Does this graph from The Spectator showing furlough claims make your blood run cold?
How close to the cliff edge is your company? Where are the pinch points, how can you cut costs to stay in business?
When Rishi Sunak announced the furlough scheme on May 5, he anticipated that some 10% of businesses would sign on. In the event, about 10 million employees have been furloughed, involving 1 million businesses.The scheme is continuing, albeit it in a watered down format—but it isn’t enough to save all companies. And it expires at the end of October. Earlier this week Pizza Express closed 67 restaurants, impacting over 1,000 people and Currys PC World followed, laying up more than 800. They follow DW Sports and Hays Travel, who made similar annoucements this week.
We’ve been here before. Back in the Great Depression–1928 – 1933 – blue chip companies like Morgan Stanley, Goldman Sachs and Bear Stearns were almost destroyed (and of course, in 2008 Bear Stearns was destroyed.)
More recently Carillion, MotherCare, British Home Stores, Jamies Italian, Patisserie Valerie, Thomas Cook have all left the stage; almost certainly because they failed to have a good handle on their liquidity needs.
Close to crashing?
We all know cash is king when the chips are down—but monitoring it closely can be problematic. Welcome to Forecast 5’s unique new daily cashflow forecasting routine. Forecast 5 creates separate, individual records for all streams, be they income, direct or overhead costs, asset acquisitions and disposals, loans taken on and advanced, and equity flows. These all impact, in their own way, Forecast 5’s key reports; cashflow, profit and loss, balance sheet and funds flow statements.

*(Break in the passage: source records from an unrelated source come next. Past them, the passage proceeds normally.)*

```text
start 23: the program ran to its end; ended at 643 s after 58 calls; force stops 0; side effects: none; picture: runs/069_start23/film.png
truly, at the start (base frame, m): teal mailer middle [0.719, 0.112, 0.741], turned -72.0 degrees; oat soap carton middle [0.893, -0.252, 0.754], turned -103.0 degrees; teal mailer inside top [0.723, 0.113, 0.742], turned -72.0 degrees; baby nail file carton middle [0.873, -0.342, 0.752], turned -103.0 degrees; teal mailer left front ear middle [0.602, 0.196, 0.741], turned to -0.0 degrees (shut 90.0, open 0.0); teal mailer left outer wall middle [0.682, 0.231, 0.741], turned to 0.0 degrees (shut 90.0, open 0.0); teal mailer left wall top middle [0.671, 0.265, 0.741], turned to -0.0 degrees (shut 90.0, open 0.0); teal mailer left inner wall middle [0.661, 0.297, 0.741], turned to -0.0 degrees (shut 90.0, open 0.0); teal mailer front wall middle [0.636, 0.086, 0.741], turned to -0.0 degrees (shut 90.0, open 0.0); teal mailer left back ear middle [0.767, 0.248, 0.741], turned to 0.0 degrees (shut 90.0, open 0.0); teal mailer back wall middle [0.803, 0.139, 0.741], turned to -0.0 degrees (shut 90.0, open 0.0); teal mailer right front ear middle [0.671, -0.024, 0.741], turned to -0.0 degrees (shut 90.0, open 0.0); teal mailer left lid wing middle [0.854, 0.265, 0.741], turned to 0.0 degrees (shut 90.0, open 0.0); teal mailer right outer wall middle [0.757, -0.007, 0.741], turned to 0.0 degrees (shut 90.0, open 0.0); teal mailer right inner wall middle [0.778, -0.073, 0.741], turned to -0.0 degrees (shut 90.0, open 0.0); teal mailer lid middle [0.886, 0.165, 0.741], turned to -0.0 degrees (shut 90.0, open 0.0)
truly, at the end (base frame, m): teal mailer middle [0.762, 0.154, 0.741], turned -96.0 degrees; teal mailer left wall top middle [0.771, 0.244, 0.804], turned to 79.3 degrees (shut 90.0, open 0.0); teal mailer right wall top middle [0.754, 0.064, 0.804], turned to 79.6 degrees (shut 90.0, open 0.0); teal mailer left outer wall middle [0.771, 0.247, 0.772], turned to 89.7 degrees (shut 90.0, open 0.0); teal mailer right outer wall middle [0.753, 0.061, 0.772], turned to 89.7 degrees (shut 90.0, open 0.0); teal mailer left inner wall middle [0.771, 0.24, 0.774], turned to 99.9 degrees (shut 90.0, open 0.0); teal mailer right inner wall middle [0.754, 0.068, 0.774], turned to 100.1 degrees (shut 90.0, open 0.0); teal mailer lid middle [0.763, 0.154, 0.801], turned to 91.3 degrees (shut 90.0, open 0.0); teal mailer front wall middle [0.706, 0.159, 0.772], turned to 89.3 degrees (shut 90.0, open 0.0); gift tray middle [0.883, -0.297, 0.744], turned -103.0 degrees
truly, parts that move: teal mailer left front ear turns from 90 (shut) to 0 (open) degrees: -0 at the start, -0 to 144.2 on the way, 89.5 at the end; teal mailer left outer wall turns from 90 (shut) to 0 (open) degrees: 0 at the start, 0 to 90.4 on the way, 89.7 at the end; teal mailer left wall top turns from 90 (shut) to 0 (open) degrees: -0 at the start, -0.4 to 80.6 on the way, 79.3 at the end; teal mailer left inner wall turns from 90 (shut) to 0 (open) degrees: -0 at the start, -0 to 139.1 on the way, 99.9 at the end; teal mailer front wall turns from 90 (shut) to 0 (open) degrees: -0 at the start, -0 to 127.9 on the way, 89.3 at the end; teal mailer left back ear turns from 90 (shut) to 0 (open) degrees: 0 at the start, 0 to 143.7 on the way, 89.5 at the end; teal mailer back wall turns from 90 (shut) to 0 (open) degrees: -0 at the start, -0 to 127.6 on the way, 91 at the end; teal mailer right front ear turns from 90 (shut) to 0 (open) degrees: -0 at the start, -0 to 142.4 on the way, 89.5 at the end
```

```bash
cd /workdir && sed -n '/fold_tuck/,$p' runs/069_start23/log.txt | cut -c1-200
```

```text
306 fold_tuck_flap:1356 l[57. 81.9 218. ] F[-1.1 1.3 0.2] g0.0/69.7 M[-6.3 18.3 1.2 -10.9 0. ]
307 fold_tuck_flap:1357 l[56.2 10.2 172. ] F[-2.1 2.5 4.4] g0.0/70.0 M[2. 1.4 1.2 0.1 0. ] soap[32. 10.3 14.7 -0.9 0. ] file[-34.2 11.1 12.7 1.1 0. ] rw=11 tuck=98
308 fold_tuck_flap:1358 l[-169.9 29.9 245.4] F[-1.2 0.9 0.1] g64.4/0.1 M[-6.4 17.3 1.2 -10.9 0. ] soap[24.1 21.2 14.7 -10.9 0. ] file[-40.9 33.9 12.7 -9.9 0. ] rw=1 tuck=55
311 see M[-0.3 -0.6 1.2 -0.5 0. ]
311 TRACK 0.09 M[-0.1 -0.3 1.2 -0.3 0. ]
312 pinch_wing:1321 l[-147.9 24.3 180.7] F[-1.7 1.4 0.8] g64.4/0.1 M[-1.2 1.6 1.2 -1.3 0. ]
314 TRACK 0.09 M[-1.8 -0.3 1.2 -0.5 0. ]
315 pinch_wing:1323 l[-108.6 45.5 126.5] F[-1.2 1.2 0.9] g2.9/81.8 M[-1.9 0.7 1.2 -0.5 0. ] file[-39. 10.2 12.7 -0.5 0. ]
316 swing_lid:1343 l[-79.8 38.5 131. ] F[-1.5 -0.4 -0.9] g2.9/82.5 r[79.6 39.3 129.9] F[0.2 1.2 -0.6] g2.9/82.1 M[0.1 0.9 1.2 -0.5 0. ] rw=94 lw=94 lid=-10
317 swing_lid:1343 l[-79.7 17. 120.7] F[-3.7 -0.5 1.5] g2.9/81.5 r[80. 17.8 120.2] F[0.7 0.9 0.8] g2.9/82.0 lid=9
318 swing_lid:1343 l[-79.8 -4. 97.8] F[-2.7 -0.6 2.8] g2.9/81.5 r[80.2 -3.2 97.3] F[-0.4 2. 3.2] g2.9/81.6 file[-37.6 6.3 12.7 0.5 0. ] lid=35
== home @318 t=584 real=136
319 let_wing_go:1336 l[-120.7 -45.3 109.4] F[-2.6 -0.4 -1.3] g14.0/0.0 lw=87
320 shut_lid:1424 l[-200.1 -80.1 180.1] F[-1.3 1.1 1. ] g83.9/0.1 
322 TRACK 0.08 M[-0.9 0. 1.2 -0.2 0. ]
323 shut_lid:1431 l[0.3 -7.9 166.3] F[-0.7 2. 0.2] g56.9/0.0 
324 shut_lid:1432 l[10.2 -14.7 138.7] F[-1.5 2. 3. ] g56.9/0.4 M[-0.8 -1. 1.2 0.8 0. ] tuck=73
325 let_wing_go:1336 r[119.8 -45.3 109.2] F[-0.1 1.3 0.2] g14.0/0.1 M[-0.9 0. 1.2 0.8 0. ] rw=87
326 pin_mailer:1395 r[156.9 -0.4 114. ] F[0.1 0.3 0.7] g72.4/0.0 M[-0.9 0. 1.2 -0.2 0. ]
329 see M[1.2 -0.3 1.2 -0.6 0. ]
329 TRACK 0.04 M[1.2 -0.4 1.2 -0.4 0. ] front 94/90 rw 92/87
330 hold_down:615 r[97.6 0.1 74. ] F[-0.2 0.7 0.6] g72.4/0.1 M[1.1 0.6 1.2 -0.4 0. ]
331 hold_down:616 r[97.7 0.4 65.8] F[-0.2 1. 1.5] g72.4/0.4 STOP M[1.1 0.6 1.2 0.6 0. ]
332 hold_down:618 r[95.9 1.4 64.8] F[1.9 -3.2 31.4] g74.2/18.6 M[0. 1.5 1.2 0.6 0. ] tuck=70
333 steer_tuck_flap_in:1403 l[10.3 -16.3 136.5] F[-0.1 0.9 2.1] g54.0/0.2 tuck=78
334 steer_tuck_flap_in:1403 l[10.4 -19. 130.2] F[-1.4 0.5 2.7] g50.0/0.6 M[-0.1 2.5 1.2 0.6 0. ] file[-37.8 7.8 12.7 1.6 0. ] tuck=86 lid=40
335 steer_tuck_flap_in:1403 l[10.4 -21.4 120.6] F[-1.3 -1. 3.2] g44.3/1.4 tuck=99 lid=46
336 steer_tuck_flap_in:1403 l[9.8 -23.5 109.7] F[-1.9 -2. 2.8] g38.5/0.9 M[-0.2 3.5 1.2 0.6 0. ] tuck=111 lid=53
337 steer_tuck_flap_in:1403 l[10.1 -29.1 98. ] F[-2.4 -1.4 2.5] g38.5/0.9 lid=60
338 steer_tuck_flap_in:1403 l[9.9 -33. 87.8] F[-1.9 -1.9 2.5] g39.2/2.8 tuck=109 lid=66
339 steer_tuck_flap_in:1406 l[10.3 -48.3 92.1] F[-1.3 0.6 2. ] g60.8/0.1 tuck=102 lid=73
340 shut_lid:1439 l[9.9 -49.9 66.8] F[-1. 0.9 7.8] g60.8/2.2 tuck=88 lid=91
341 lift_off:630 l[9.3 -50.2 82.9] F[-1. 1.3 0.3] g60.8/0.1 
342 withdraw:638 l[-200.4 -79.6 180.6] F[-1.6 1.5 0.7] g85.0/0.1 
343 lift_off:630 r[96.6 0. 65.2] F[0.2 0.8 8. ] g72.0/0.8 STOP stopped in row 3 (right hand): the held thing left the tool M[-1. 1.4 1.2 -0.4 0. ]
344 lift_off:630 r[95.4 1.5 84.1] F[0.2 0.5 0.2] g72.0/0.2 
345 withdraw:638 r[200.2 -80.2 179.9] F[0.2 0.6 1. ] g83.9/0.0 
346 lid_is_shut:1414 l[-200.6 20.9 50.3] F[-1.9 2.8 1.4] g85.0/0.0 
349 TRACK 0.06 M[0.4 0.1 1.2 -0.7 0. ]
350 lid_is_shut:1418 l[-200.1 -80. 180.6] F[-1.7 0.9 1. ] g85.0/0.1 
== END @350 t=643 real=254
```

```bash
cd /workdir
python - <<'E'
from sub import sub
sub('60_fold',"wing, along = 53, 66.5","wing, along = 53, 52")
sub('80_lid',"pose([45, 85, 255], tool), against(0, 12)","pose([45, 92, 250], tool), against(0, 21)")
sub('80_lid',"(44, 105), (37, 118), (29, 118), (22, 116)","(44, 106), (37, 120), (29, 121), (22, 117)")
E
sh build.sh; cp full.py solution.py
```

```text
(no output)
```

Whilst the main program divides these streams into monthly segments Forecast 5’s new Daily Cashflow (DCF) separates them into daily components over three months. Thus, if you are expecting a £30,000 receipt, payable in three installments, say on August 5, September 5 and October 5, you can see the exact impact of each payment on your cash balance, day by day over the 90 day period.
And, when you are ready, the 90 day analysis can be rolled forward for the next three monthly view.
Should, for instance, the August payment be delayed, simply move the payment in the DCF worksheet to the new expected date. If one of these payments is likely to be reduced, reduce the relevant flow in the DCF worksheet and watch the effect on the bottom line cash balance.
If a particular income stream is expected to generate more than currently provided – happy days! – either add to the record value in Forecast 5 or add an additional record to make up the difference – resync the DCF worksheet and the effect will cascade down immediately into the Daily Cashflow.
The mechanics explained
Put it another way: Daily Cashflow is for massaging existing cashflows into their daily components, thus generating your cash balance, day by day over a rolling ninety day period.
In order to ensure accuracy in the four key reports, the main drivers of the forecast remain in Forecast 5 itself.
You can move or reduce these flows within DCF or, by adding in the body of Forecast 5 itself, you can increase these flows in the worksheet.
Watch the big picture – but focus on the minutia
While quarterly and annual forecasts are essential, in extremis you (and your bankers and investors!) will want to know exactly where you are on a day by day basis.
Forecast 5 allows you to keep tabs on both the big picture – the overall financial structure of the organisation – whilst at the same time focusing as if with a microscope on the minutia – and that’s what will count in the long run.
Users praise Forecast 5 for its ease of use and particularly its accuracy and speed—no more collating data in one spreadsheet and moving it to another with the inevitable cashflow risks involved.
Daily Cashflow now adds another important feature to the range.